A large oil spill has been reported off the Southern California coast, causing at least 126,000 gallons of oil to spill into the Pacific Ocean, with response efforts headed by the U.S. Coast Guard.

oil spill - U.S. Coast Guard
Photo by Petty Officer 1st Class Richard Brahm

The U.S. Coast Guard is leading the response efforts to the reported oil spill off Newport Beach and said the investigation continues into the cause of the spill.

This response is currently a 24/7 operation and response efforts are scheduled to continue until federal and state officials determine that the response to the crude oil spill is complete.

According to the Coast Guard’s initial statement, as of Sunday, a total of 1,218 gallons of oily water mixture have been recovered, nine boats were dispatched for oil spill recovery operations, three shoreline assessment teams have been dispatched, and 3,700 feet of boom have been deployed.

Beaches have been closed starting at Seapoint Drive south to the Santa Ana River. Newport Beach has a soft closure and requests that the public stay out of the water from Tower 44 north to the Santa Ana River.

By the time the Coast Guard released its next report on Sunday, fourteen boats conducted oil recovery operations on Sunday afternoon. Three Coast Guard boats enforced a safety zone off 1,000 yards around oil spill boats and four aircraft were dispatched for overflight assessments. The shoreside response was conducted by 105 government agency personnel.

Approximately 3,150 gallons of oil have been recovered from the water and 5,360 feet of boom has been deployed, the agency said.

oil spill - Photo by Petty Officer 1st Class Richard Brahm - U.S. Coast Guard
Photo by Petty Officer 1st Class Richard Brahm – U.S. Coast Guard

The Huntington Beach Police Department reported on Sunday that the spill has significantly affected Huntington Beach, with substantial ecological impacts occurring at the beach and at the Huntington Beach Wetlands. In response, Huntington Beach Fire and Marine Safety personnel have been deployed throughout the day to implement environmental containment efforts.

Currently, the oil slick plume measures an estimated 5.8 nautical miles long and runs from the Huntington Beach Pier down into Newport Beach.
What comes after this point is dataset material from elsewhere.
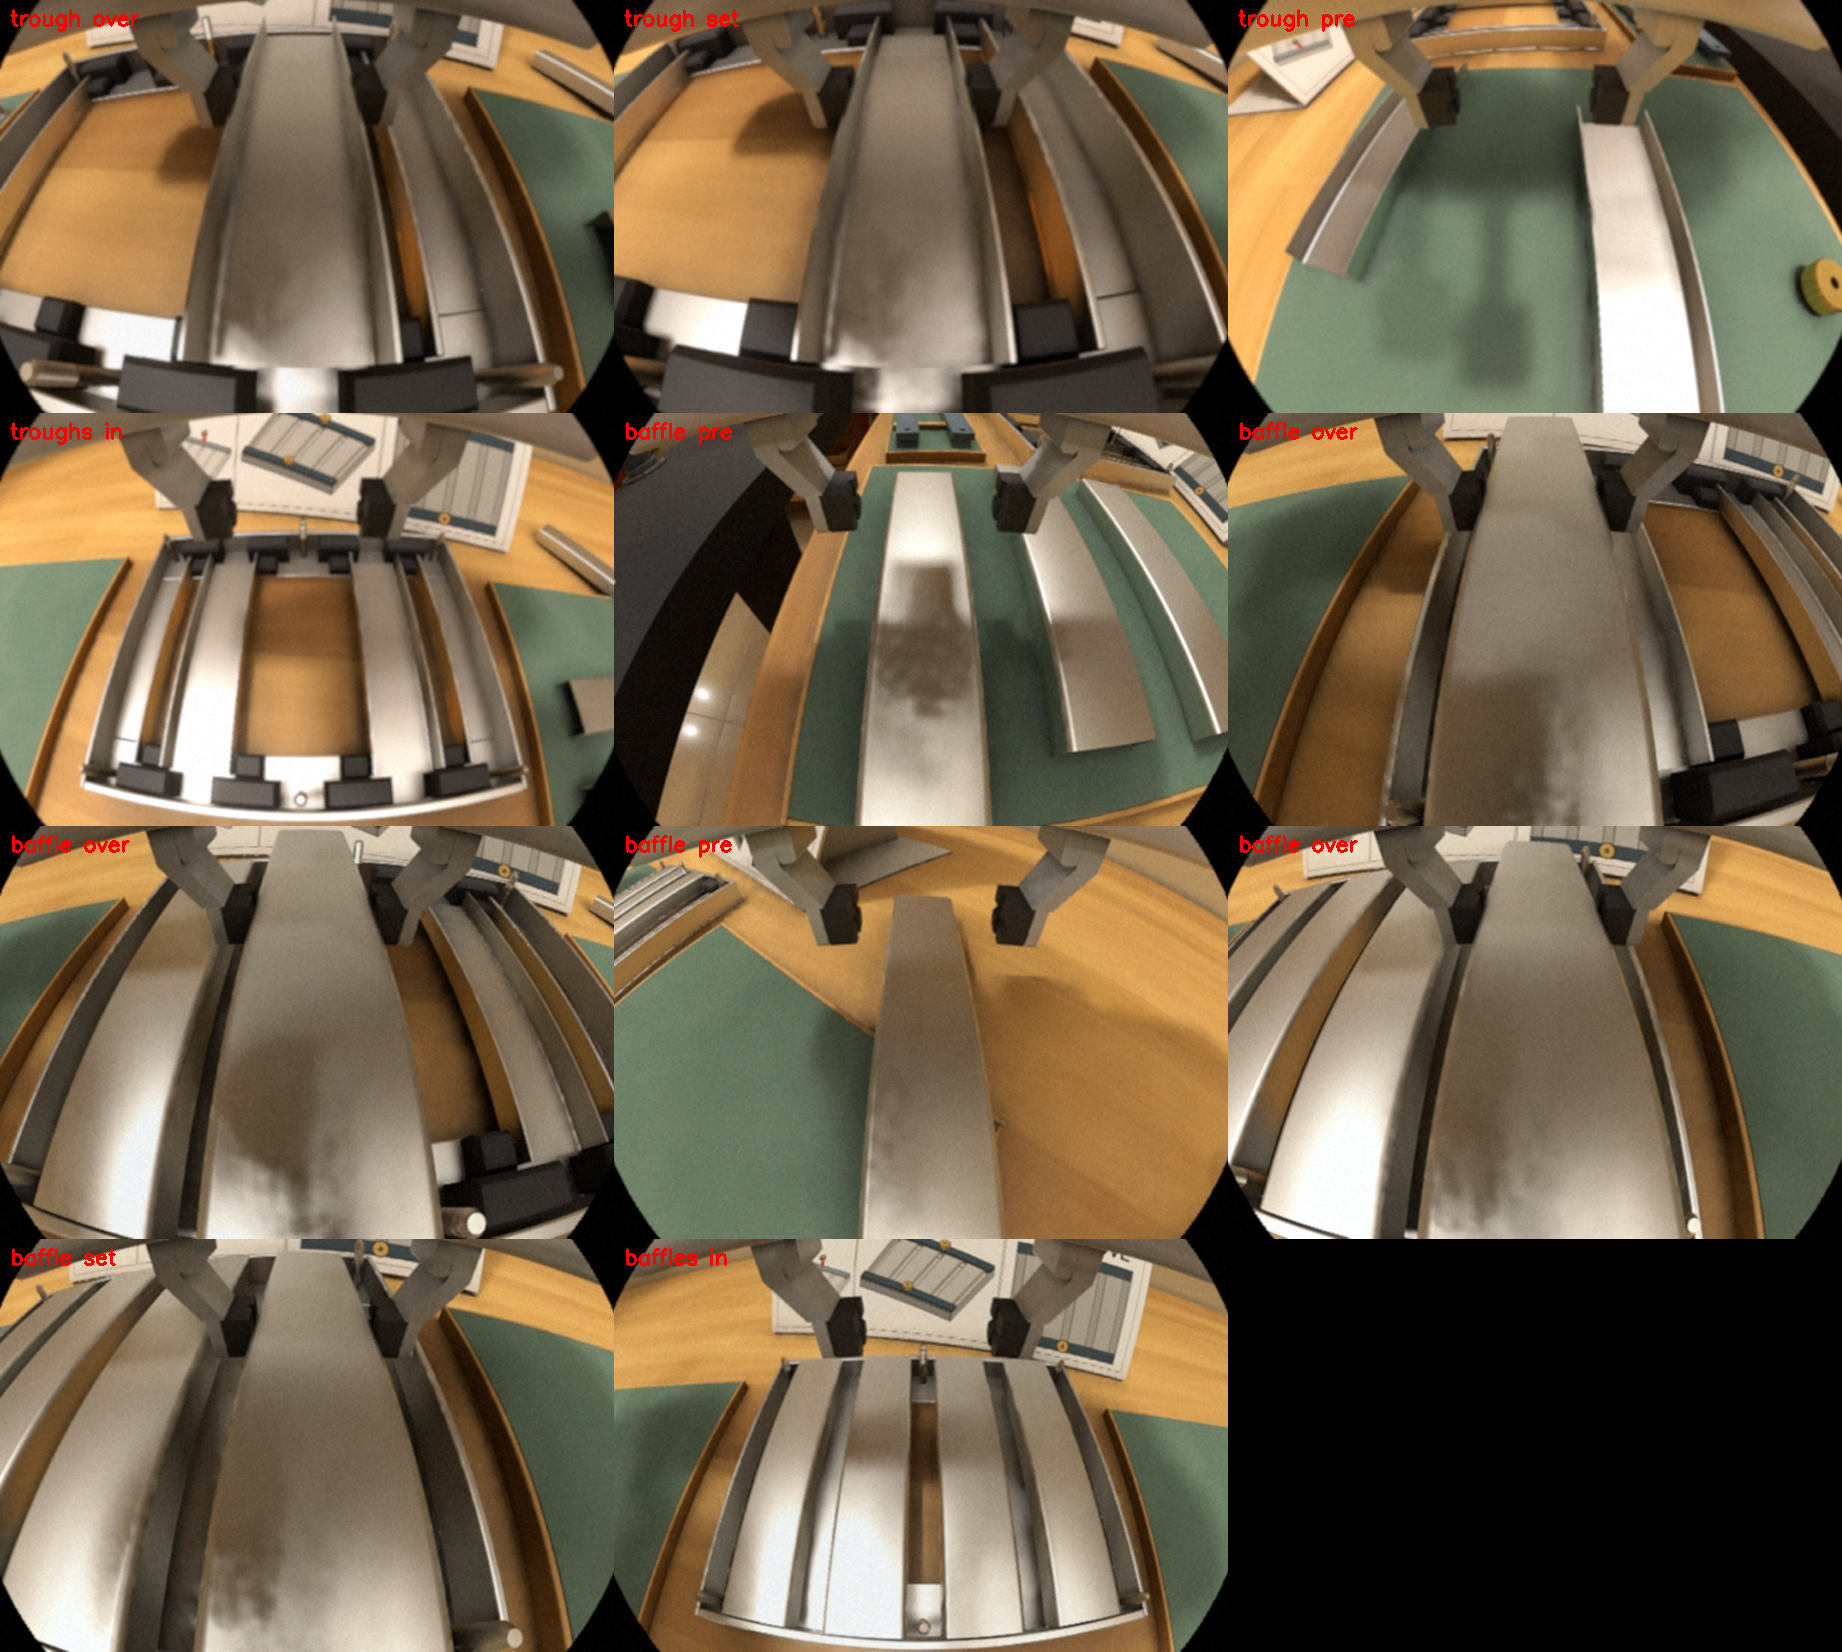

Given the oil spill impacts, the decision was made by both the City and the State to close the ocean from the Pier all the way down to the Santa Ana River jetty.

According to a report by Reuters, the spill was caused by a breach connected to the Elly oil rig – operated by Beta Offshore, a California subsidiary of Houston-based Amplify Energy Corporation – and stretched from the Huntington Beach Pier down to Newport Beach.

Oceana, a U.S.-based nonprofit ocean conservation organization, said Sunday that a major oil spill disaster was unfolding off the California coast. The city of Huntington Beach reported that the 126,000-gallon oil spill is causing “substantial ecological impacts occurring at the beach and at the Huntington Beach Wetlands.”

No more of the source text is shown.